На одну из таких ее отлучек был назначен побег. Маша украдкой принесла пленнику нож. Весь день он жаловался на недомогание, отказывался от еды. Стражи обеспокоились за любимую барынину игрушку и решили послать за доктором. Тютчев немедля объявил, что ему полегчало, однако, лишь только настала ночь и в доме настала тишина, вновь принялся стенать и охать, уверяя, что кончается, что просит света, дабы не испустить дух в страшной тьме. Караульный испугался и вошел в покойчик узника. Это было его последнее в жизни деяние, потому что Тютчев полоснул ему по горлу ножом, тихо уложил окровавленное тело на пол, шагнул к двери, за которой топтался второй страж… Того постигла участь первого.
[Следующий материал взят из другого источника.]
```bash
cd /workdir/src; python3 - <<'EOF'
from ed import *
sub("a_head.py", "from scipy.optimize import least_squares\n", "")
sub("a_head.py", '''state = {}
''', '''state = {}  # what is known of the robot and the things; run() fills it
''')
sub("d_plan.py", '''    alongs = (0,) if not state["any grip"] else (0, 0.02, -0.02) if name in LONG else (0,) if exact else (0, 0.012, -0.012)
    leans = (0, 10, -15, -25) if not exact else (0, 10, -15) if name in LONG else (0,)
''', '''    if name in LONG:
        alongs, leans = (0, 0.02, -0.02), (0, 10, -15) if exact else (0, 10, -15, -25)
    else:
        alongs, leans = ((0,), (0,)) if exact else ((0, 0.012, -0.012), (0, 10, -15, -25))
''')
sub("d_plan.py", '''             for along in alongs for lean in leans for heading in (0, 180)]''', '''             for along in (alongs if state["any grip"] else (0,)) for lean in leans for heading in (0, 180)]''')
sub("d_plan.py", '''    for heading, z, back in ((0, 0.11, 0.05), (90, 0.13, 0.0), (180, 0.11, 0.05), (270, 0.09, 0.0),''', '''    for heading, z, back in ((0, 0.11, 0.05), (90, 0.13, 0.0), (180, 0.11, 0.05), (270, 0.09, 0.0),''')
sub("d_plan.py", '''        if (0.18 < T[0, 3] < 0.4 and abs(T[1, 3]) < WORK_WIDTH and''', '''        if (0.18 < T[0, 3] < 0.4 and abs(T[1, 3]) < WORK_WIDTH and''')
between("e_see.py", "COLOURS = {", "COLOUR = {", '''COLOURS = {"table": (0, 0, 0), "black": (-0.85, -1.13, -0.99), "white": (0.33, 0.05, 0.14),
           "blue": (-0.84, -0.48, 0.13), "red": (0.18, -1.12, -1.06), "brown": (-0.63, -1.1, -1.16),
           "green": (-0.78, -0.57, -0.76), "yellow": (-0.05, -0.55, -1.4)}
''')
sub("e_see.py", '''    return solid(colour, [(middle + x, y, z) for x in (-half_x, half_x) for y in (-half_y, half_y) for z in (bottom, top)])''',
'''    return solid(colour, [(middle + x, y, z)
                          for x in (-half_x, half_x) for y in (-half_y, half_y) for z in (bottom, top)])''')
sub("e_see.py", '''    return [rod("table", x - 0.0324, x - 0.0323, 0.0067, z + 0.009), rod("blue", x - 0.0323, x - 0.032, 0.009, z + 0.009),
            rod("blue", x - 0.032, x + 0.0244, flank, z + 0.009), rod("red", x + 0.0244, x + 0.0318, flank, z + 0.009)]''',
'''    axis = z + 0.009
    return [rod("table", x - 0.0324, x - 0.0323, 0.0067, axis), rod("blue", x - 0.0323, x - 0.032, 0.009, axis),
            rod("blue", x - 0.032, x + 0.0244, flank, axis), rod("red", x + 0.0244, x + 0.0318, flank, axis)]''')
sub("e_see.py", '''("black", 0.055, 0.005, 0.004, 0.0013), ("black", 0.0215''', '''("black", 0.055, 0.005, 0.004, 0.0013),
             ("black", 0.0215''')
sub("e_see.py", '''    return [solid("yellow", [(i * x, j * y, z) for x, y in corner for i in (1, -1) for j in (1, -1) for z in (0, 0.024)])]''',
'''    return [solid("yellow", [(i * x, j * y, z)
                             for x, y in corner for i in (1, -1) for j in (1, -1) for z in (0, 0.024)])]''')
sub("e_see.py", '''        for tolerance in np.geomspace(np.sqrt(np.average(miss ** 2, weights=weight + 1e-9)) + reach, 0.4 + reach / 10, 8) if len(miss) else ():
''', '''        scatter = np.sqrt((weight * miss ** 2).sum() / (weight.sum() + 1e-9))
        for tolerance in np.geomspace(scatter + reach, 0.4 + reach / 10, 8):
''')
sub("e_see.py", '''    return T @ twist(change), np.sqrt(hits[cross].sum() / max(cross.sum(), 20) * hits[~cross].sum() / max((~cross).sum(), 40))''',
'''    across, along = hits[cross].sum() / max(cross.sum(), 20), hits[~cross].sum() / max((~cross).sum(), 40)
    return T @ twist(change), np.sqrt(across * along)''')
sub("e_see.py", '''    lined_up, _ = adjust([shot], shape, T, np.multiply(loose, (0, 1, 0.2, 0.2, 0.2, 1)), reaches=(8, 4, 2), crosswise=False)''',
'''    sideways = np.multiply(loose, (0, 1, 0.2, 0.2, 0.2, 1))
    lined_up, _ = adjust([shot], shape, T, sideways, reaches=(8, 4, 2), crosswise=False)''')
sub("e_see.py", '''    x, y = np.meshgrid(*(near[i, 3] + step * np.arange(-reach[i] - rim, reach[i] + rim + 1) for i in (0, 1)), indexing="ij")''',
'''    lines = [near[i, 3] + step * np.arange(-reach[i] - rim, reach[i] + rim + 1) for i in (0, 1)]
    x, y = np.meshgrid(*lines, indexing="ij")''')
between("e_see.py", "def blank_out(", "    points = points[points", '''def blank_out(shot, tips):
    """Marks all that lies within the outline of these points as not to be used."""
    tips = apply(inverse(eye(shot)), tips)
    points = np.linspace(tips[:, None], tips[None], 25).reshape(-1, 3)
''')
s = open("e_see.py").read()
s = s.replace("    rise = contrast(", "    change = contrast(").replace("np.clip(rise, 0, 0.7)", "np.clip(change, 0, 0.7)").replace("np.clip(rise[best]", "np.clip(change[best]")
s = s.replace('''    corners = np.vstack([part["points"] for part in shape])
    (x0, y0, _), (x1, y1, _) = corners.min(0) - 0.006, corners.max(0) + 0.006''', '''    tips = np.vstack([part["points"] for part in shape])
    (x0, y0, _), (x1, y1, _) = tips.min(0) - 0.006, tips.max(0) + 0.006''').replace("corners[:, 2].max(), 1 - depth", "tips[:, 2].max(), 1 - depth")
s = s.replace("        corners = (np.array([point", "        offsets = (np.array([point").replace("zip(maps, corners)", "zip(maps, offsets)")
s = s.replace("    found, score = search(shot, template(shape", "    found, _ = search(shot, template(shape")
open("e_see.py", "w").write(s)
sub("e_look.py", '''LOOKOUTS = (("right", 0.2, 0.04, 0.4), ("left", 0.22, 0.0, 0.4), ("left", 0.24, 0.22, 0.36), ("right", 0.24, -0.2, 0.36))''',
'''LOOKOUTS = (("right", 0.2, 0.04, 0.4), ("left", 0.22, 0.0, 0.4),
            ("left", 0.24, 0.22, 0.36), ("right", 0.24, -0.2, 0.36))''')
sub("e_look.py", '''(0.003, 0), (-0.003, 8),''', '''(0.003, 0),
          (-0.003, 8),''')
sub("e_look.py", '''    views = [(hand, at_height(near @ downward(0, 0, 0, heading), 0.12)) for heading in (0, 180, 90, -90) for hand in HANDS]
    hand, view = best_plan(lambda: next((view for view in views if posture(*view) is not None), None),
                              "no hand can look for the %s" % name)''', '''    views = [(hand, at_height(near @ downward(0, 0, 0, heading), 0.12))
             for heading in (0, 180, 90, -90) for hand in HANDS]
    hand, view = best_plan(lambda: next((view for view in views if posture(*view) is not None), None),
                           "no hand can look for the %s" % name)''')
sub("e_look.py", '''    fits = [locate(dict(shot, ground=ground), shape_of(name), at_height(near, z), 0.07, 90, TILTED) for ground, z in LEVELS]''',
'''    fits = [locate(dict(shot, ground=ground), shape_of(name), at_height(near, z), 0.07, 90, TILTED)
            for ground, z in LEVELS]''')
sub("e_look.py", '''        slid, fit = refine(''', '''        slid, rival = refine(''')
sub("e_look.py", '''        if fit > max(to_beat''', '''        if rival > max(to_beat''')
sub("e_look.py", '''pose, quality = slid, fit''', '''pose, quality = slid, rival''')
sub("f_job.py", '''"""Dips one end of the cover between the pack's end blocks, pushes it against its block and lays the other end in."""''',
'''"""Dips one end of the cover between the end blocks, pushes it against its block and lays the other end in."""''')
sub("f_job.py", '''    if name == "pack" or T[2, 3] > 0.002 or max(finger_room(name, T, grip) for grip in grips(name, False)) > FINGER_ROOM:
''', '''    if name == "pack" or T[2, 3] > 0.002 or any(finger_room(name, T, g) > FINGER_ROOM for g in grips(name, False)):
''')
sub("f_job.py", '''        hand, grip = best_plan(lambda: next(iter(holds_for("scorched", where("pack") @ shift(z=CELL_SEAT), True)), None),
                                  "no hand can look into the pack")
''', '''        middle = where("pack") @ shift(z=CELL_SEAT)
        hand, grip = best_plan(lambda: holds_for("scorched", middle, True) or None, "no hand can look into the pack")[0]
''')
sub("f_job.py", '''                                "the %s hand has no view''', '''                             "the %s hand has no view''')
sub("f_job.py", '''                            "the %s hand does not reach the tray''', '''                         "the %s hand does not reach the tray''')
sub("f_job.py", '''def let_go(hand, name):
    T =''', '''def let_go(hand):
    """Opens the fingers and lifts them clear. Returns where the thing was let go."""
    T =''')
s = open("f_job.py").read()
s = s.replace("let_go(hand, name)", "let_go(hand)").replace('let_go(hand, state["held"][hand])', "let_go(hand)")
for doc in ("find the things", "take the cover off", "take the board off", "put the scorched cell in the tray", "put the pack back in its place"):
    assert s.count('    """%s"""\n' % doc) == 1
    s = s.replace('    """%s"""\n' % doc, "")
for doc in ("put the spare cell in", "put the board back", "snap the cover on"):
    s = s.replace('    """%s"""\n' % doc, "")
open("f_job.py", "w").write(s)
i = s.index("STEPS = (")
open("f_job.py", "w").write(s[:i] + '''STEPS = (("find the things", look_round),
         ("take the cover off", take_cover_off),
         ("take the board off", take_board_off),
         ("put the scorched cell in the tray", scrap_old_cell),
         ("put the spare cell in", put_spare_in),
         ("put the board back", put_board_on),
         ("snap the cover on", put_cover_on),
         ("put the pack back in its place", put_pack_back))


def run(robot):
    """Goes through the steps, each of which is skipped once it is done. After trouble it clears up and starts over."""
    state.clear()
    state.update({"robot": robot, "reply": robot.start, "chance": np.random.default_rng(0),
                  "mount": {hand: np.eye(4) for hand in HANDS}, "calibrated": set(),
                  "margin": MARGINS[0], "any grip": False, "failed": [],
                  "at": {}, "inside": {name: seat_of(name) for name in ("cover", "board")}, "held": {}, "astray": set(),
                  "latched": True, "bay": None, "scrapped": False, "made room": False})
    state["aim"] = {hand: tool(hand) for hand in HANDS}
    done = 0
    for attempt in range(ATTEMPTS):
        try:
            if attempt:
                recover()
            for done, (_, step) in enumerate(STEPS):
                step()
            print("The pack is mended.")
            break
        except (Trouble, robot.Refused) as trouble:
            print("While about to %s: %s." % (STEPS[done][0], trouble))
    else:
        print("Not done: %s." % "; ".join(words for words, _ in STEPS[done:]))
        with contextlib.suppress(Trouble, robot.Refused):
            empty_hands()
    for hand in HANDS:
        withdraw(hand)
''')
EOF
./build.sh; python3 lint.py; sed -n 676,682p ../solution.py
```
Тютчев огляделся. Откуда‑то из темноты возникла, словно бледный призрак, трясущаяся Маша, склонилась перед ним, словно перед божеством.

— Веди! — приказал Тютчев.

Она перекрестилась, схватила его за руку, потянула за собой. Переступив через труп, плавающий в луже крови, они через кладовые, сомкнутые с людскими кухнями, выбрались на двор далеко от главного входа. Крались, не касаясь земли, не дыша. Наконец Маша молча махнула рукой вперед, и Тютчев увидел прямо перед собой забор, в котором одна доска была чуть сдвинута в сторону. Он кое‑как протиснулся — Маша бесшумно проскользнула следом. Чтобы добраться до леса, еще предстояло миновать деревню с брехливыми собаками. Крались по околицам, по задворкам, припадая к земле при малейшем шуме и первом намеке на опасность. Тютчеву казалось, что путь длился долго‑долго… Но вот наконец беглецы окунулись в густой, слитный шум ветвей.